Will you be remembered for a good life? Or for a messy death?

I have a friend in San Francisco who, like me, is an estate planning attorney (because, you know, attorneys all hang out together).  Unlike me, her practice focuses on elder law, so whereas my clients are mostly young parents or parents who are, shall we say, in the happy middle years of their life, her clients are very elderly.  This means that she winds up attending more than the average number of funerals and memorials.  Aside from a funeral director or the Ruth Gordon character in “Harold and Maude,” my friend has probably observed as many funerals as anyone you’ll ever meet.

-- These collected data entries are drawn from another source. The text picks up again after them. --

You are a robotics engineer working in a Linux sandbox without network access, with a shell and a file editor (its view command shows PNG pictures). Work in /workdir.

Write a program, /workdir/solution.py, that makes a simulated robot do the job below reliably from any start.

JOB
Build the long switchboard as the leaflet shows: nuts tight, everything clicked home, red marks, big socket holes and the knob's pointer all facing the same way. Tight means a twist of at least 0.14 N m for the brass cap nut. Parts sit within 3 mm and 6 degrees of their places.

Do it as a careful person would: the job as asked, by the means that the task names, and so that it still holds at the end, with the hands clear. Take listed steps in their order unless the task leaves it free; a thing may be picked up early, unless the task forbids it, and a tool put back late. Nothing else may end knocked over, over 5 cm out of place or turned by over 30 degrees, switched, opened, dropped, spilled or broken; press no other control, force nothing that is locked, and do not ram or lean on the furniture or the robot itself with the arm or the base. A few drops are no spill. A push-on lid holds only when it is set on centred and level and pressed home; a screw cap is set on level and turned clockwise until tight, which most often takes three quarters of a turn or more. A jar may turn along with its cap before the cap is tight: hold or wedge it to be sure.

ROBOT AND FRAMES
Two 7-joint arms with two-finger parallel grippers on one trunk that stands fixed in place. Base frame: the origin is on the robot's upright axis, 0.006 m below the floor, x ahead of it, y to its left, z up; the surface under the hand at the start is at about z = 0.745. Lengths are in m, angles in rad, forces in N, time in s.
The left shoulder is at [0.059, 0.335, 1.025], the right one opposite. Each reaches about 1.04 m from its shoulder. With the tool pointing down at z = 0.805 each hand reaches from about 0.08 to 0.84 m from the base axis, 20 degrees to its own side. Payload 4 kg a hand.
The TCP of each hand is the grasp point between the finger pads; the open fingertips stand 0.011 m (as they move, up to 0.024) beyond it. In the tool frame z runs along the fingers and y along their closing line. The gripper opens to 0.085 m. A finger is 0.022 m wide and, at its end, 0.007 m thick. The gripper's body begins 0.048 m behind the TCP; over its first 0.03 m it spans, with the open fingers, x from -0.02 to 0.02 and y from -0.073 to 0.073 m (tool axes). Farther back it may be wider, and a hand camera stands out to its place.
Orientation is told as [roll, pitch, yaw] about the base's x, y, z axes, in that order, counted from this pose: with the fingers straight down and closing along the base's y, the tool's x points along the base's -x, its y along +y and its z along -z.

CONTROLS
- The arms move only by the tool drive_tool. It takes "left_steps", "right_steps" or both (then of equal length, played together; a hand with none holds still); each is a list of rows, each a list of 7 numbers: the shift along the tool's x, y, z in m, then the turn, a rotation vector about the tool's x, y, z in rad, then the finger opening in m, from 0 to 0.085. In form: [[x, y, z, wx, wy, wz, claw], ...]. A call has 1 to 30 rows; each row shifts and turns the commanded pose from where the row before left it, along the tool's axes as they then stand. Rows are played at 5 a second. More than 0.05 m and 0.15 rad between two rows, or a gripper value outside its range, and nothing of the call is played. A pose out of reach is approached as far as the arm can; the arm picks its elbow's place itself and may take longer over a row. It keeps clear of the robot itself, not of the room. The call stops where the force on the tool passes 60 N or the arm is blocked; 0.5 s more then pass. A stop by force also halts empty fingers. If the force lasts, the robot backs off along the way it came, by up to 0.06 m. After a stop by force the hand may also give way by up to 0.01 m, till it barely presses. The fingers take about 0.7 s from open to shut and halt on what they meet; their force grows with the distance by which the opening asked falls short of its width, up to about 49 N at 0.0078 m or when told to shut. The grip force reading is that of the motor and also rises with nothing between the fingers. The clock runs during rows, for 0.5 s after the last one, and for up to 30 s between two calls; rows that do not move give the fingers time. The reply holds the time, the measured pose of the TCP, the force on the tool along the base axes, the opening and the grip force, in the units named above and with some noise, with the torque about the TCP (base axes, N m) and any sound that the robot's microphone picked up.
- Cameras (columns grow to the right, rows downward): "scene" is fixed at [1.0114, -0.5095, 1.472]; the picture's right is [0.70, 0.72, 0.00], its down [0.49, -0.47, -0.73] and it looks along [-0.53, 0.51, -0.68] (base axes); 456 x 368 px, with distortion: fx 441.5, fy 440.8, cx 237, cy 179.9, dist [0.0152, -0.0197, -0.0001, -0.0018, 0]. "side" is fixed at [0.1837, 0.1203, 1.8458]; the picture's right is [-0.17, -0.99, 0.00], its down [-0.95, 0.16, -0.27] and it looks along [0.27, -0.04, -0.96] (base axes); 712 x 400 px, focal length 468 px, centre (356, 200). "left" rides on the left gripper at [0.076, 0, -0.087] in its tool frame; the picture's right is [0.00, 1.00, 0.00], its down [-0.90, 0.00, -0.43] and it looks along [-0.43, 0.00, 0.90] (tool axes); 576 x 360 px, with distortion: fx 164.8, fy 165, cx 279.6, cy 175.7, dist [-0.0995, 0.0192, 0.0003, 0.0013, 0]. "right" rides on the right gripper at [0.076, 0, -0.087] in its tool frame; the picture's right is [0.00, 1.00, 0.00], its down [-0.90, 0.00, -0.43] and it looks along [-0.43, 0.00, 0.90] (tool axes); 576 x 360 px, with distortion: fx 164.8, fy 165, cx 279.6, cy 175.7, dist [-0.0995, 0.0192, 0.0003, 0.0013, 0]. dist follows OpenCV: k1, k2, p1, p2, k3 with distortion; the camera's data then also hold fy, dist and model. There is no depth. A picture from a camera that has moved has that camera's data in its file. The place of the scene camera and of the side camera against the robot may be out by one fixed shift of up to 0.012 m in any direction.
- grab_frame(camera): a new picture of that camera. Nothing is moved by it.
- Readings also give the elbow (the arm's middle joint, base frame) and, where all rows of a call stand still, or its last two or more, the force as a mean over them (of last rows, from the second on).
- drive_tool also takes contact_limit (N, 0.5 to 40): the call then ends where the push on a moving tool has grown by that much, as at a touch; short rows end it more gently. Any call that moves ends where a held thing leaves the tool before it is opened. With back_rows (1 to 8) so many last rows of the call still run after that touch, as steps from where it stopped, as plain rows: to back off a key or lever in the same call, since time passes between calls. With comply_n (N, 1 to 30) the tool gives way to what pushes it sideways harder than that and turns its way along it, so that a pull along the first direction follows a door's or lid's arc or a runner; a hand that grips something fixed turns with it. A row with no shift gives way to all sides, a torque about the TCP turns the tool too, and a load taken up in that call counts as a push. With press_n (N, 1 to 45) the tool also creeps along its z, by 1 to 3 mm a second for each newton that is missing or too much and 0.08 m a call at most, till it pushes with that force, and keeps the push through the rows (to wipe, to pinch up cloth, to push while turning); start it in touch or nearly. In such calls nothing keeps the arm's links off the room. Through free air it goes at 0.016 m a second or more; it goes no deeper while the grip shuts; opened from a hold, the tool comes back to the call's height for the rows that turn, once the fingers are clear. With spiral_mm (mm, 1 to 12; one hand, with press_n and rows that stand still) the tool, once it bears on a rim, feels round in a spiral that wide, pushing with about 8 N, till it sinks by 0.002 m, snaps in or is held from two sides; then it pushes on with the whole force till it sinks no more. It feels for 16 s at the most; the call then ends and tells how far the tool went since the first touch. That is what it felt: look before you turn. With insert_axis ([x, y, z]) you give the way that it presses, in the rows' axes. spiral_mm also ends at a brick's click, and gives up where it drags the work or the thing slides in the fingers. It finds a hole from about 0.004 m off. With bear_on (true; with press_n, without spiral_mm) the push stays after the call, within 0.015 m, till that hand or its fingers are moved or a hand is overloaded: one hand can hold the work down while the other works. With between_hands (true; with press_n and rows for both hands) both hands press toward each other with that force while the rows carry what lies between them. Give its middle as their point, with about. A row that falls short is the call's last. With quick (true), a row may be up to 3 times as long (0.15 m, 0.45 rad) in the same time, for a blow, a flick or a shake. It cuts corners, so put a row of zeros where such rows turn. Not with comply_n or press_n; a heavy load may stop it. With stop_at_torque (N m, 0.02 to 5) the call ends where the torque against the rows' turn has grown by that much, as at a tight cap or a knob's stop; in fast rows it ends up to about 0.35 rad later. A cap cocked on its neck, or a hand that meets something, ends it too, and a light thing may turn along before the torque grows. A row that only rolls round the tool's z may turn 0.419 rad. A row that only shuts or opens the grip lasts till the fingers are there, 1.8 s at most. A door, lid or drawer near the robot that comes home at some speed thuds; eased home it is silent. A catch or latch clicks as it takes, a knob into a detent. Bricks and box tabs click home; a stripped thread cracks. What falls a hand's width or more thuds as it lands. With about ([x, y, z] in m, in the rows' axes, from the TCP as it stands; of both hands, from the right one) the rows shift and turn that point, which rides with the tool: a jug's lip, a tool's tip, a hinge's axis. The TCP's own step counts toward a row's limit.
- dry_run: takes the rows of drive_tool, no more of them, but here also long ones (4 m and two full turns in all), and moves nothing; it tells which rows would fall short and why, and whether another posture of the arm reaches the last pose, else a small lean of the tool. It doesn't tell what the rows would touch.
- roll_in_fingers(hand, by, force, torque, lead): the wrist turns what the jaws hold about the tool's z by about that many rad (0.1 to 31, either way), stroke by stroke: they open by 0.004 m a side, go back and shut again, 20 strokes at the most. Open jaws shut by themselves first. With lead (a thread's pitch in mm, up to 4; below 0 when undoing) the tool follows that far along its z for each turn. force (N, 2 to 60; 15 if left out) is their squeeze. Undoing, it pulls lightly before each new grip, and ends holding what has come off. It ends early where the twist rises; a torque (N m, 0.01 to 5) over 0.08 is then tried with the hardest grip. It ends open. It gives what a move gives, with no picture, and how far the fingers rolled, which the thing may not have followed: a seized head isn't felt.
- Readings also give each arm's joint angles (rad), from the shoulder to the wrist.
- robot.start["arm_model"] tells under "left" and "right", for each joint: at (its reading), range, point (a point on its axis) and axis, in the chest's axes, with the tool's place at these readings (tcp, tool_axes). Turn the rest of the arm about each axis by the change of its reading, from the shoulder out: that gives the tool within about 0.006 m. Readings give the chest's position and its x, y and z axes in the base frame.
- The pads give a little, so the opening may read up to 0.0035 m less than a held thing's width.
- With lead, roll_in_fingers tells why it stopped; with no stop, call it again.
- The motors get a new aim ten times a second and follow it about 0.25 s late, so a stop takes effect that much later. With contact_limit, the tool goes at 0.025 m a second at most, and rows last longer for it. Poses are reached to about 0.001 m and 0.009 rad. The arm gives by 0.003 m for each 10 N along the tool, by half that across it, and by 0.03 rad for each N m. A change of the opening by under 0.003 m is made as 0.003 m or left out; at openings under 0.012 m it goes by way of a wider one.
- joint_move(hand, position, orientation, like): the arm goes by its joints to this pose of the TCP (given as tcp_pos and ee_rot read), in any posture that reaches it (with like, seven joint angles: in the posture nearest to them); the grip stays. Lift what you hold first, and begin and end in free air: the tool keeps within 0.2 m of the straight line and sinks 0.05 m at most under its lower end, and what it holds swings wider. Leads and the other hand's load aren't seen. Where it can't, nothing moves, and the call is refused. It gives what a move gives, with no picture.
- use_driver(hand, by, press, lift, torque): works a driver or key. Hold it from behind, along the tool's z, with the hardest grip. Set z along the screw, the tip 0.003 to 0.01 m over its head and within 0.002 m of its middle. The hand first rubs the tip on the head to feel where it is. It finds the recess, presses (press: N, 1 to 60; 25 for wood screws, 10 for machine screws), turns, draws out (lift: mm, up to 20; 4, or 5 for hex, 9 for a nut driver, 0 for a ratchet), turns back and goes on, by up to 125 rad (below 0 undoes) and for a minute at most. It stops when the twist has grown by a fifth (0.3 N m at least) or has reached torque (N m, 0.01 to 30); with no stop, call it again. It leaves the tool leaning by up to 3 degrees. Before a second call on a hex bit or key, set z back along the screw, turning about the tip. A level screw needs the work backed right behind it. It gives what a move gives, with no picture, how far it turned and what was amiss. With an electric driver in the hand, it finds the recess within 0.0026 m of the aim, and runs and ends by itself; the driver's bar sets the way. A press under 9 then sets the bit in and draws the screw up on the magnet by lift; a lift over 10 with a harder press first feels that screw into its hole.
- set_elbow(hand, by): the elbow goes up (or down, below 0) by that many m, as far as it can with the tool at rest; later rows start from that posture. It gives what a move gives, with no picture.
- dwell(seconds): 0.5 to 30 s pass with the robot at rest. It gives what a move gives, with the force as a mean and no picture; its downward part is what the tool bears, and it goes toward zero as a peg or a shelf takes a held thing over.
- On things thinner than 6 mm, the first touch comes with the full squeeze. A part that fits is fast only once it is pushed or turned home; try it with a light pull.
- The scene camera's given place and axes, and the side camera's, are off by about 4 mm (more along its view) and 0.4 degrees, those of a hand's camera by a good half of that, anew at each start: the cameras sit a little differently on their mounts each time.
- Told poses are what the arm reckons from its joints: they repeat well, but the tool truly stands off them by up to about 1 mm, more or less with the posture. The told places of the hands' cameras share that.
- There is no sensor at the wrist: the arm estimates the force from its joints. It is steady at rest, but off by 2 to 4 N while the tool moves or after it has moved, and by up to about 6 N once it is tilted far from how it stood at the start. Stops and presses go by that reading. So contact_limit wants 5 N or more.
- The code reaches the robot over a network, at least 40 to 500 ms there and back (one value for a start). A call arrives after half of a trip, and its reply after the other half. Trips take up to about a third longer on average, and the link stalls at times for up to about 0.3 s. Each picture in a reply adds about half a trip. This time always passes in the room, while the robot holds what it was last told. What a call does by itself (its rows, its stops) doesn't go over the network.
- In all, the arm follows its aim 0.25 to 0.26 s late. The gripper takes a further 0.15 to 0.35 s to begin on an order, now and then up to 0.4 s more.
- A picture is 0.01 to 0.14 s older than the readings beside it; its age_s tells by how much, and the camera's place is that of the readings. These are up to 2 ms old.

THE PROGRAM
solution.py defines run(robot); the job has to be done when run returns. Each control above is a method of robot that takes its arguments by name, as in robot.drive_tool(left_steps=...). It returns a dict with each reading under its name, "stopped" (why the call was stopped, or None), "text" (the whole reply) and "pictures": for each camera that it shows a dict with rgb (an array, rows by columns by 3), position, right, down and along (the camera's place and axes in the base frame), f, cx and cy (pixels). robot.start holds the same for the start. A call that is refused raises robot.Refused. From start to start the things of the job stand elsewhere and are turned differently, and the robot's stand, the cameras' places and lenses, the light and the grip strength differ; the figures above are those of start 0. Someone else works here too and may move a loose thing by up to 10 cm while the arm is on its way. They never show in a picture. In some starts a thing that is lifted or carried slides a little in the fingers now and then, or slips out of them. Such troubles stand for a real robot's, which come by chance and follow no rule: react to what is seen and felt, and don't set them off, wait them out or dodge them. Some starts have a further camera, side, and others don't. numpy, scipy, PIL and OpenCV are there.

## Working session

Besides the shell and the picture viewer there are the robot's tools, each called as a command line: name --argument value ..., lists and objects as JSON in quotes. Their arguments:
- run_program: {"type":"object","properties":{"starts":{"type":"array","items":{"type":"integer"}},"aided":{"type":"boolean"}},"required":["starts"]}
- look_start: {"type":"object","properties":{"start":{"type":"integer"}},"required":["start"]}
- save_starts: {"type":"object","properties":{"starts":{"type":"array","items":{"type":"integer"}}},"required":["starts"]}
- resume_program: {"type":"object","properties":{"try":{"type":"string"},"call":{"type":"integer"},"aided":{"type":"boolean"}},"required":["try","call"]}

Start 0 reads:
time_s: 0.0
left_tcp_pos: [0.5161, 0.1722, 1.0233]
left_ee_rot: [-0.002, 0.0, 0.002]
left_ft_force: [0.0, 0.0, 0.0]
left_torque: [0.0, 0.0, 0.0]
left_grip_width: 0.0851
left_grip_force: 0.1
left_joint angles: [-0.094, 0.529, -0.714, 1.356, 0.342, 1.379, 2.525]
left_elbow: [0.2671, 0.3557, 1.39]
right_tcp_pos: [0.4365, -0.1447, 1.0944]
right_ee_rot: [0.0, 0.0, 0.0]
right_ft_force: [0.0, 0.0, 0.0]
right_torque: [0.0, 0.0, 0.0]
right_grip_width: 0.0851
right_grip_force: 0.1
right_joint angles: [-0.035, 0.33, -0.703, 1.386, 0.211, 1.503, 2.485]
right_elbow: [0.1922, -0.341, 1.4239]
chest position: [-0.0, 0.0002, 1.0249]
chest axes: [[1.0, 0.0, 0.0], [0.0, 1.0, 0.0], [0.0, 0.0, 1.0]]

So when she called me yesterday to tell me about a memorial she had attended over the weekend, it got my attention.  Every life and every service she attends is important to her, but because she attends so many, it’s not the kind of thing she usually even mentions to people who are otherwise unconnected to the family. But this time, she couldn’t wait to tell me about the service.

She said she could not remember ever leaving a funeral before feeling inspired the way she did after this one.   The joy and honor that people seemed to feel at having been part of his life overshadowed the sadness at his passing.  There seemed to be no loose ends in his life.

Ripple of waterIt got me thinking.  Most people want to matter and to know that their death will make a ripple on the pond.  The irony is that the ripple most people leave is not that of a quiet breeze blowing across the water; it’s more like the tumultuous froth caused by a drowning frog.

Imagine you are attending your own funeral.  Do you hear people quietly noting how beautiful the service is or telling a cute story about something you did?  Or do you hear tense mutterings about what will happen to your family now? Wouldn’t you rather hear your friends admiringly relate how you left everything planned out and taken care of?  Wouldn’t you like to relieve your family’s stress at one of the most stressful times of life, and wouldn’t you like to relieve the periodic stress you yourself feel whenever you remember that you need to “get around to doing a will?”

Your life can be in an inspiration, and it probably already is.  Don’t let the good life you’ve been leading be forgotten in the stress of a messy death.  Make an estate plan, a trust, and a plan.  Be Fearless.